Senior • Humanities

Geography Department

Geography is the study of the world around us and human impacts upon it. At Heathland School we consider the physical and human influences that shape our world in addition to developing the skills needed to study Geography at GCSE and beyond.
A varied and engaging curriculum is studied in Year 7, 8 and 9. Students are given the opportunity to experience both physical and human Geography at local, regional and global scales through studying the following topics;

Year 7

  • OS map skills
  • The Geography of Africa
  • The Geography of the British Isles
  • Glaciation

Year 8

  • Weather and climate
  • The Geography of Asia
  • The Living World
  • Rivers
  • Development

Year 9

  • The Geography of Russia
  • Natural Hazards
  • Coasts
  • Natural resources
  • Globalisation

Geography: GCSE

Exam board: AQA

Studying geography gives pupils the opportunity to travel the world via the classroom, learning about both natural and social sciences along the way. They will understand how geography impacts everyday life and discover the key opportunities and challenges facing the world. Pupils will also develop academic and life skills from writing, teamwork and communication to analytical skills. This course is based on a balance of physical and human geography. It allows students to investigate the link between the two themes and examine the battles between the man-made and natural worlds.

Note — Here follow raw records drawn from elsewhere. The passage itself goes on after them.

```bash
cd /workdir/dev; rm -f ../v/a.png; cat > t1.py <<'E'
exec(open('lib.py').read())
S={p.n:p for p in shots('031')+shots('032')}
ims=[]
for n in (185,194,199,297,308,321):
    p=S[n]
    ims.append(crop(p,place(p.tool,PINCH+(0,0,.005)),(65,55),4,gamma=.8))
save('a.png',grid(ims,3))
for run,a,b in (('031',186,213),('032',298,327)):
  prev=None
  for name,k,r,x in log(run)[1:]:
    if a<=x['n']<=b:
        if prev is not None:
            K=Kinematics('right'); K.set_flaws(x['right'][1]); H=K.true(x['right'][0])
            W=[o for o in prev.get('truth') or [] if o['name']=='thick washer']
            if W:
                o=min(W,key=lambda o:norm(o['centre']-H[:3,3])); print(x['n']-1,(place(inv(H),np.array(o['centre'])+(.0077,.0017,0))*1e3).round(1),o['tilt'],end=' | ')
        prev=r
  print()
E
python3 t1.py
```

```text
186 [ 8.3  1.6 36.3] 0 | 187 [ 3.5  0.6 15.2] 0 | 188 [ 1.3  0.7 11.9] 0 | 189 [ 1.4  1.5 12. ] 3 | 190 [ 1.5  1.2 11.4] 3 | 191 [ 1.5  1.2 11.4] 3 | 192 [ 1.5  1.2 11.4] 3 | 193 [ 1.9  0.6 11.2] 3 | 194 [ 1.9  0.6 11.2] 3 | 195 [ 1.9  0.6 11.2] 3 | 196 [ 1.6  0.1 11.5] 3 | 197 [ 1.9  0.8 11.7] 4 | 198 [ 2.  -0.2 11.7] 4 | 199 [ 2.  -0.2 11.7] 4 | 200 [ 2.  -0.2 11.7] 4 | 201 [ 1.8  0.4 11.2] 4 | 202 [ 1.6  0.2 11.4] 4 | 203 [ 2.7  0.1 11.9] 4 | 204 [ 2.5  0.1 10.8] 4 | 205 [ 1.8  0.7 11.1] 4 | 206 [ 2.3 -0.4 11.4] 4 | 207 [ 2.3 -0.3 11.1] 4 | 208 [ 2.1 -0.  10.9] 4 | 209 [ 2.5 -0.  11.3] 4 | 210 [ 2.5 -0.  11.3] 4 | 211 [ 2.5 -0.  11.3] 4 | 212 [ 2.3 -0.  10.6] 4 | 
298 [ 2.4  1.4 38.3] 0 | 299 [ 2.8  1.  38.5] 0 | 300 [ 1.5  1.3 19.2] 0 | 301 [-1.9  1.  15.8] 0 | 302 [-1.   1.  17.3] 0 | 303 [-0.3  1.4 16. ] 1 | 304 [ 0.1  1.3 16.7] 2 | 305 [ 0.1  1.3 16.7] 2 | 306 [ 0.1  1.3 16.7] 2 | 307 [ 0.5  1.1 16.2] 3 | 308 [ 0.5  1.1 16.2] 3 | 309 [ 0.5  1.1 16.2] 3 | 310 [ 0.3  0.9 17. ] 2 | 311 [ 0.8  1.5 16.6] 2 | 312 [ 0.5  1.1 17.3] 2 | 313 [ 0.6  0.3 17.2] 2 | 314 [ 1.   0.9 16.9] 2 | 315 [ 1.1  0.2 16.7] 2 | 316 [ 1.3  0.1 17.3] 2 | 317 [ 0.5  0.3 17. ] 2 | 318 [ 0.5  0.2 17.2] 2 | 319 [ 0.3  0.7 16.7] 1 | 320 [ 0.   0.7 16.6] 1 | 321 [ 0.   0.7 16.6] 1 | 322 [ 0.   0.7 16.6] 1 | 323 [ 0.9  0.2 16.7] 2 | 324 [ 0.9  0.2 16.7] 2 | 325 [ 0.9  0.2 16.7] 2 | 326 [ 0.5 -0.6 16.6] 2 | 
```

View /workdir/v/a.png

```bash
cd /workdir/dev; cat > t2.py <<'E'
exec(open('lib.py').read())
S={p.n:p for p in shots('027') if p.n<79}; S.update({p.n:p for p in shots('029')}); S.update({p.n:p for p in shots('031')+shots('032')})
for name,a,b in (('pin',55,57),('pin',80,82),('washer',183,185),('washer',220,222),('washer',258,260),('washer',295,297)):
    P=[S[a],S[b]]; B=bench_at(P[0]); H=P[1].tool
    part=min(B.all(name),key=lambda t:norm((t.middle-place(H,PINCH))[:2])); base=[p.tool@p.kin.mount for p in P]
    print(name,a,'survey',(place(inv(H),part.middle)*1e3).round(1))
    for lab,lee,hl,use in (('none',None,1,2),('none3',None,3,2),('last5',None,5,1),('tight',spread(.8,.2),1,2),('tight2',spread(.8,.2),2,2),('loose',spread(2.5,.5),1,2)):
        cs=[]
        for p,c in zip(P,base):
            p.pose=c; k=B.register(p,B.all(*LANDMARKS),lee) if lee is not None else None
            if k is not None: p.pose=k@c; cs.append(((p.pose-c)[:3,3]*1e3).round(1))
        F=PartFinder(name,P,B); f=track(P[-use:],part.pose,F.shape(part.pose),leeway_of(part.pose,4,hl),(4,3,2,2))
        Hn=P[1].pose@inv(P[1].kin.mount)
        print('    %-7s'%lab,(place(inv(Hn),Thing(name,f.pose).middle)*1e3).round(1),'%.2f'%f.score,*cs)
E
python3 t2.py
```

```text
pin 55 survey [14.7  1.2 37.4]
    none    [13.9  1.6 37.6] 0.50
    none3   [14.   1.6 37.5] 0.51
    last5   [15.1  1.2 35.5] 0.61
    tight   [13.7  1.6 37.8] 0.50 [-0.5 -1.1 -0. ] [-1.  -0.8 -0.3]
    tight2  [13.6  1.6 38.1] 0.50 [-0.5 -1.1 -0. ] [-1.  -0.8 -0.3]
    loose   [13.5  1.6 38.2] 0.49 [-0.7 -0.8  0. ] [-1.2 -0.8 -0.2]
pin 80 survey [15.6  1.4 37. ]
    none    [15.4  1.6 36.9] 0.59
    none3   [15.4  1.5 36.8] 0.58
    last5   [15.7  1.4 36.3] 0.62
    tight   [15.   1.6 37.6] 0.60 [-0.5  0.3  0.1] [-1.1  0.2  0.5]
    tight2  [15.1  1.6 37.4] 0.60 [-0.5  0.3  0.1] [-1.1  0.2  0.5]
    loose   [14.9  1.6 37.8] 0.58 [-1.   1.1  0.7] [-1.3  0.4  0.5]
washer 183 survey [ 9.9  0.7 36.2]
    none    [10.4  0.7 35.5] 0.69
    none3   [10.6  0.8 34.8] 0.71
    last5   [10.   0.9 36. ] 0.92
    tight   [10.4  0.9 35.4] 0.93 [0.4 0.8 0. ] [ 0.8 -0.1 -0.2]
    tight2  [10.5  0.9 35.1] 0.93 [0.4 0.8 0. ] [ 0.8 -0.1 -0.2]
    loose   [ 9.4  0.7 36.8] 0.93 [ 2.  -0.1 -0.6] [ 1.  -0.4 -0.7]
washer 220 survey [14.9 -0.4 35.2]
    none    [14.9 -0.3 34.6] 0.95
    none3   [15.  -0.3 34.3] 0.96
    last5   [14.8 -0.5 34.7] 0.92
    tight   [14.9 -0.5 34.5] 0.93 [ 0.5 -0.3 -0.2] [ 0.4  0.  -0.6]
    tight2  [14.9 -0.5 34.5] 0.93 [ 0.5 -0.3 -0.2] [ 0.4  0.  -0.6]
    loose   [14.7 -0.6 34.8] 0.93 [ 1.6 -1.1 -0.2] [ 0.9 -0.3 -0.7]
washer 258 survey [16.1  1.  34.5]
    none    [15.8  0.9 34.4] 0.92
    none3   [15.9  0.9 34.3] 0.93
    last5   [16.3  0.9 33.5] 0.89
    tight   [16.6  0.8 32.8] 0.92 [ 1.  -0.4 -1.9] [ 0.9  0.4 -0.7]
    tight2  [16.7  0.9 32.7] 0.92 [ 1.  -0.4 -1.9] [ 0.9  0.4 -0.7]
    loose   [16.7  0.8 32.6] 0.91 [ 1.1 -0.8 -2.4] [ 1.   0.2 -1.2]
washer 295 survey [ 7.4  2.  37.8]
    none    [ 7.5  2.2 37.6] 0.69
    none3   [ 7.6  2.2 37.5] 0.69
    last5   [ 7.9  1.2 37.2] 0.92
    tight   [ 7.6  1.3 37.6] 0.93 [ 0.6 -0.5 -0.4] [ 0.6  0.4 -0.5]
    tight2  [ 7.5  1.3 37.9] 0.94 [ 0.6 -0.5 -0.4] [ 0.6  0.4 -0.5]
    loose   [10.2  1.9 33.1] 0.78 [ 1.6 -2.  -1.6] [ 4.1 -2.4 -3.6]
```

There are 3 sections to this course;

  1. Living with the physical environment – the study of natural hazards; ecosystems and biomes and the physical landscapes in the UK. (1 hour and 30 minute examination)
  2. Challenges in the human environment – urban issues and challenges; the changing economic world and the challenge of resource management (1 hour and 30 minute examination)
  3. Fieldwork, issues evaluation and skills – pupils must complete 2 compulsory days of fieldwork and they will be asked questions on this in the examination. Pupils will also evaluate a geographical issue that will be made available 12 weeks before Paper 3 exam. (1 hour and 15 minute examination)

There is no coursework.

In all units, pupils will be expected to use a range of map skills, along with statistical and mathematical skills.

Examination question types: multiple-choice, short answer, extended prose (but not essays).

History Department

History learning starts from the advantage that most people find it interesting. We are also fortunate that being a small private school we have more control over our curriculum. Hence, whenever there are anniversaries of great events – the Battle of Trafalgar, the invention of the tank, the sinking of the Titanic – we can switch to studying them. This flexibility helps bring the subject alive – especially if the event is covered by the media and allows the whole family to engage in the subject.

Because the classes are small we rearranging a day’s timetable easy we can go on more trips than other school to museums such as to the Maritime Museum in Liverpool, the Imperial War Museum in Manchester and the Medicine through time Museum in Leeds.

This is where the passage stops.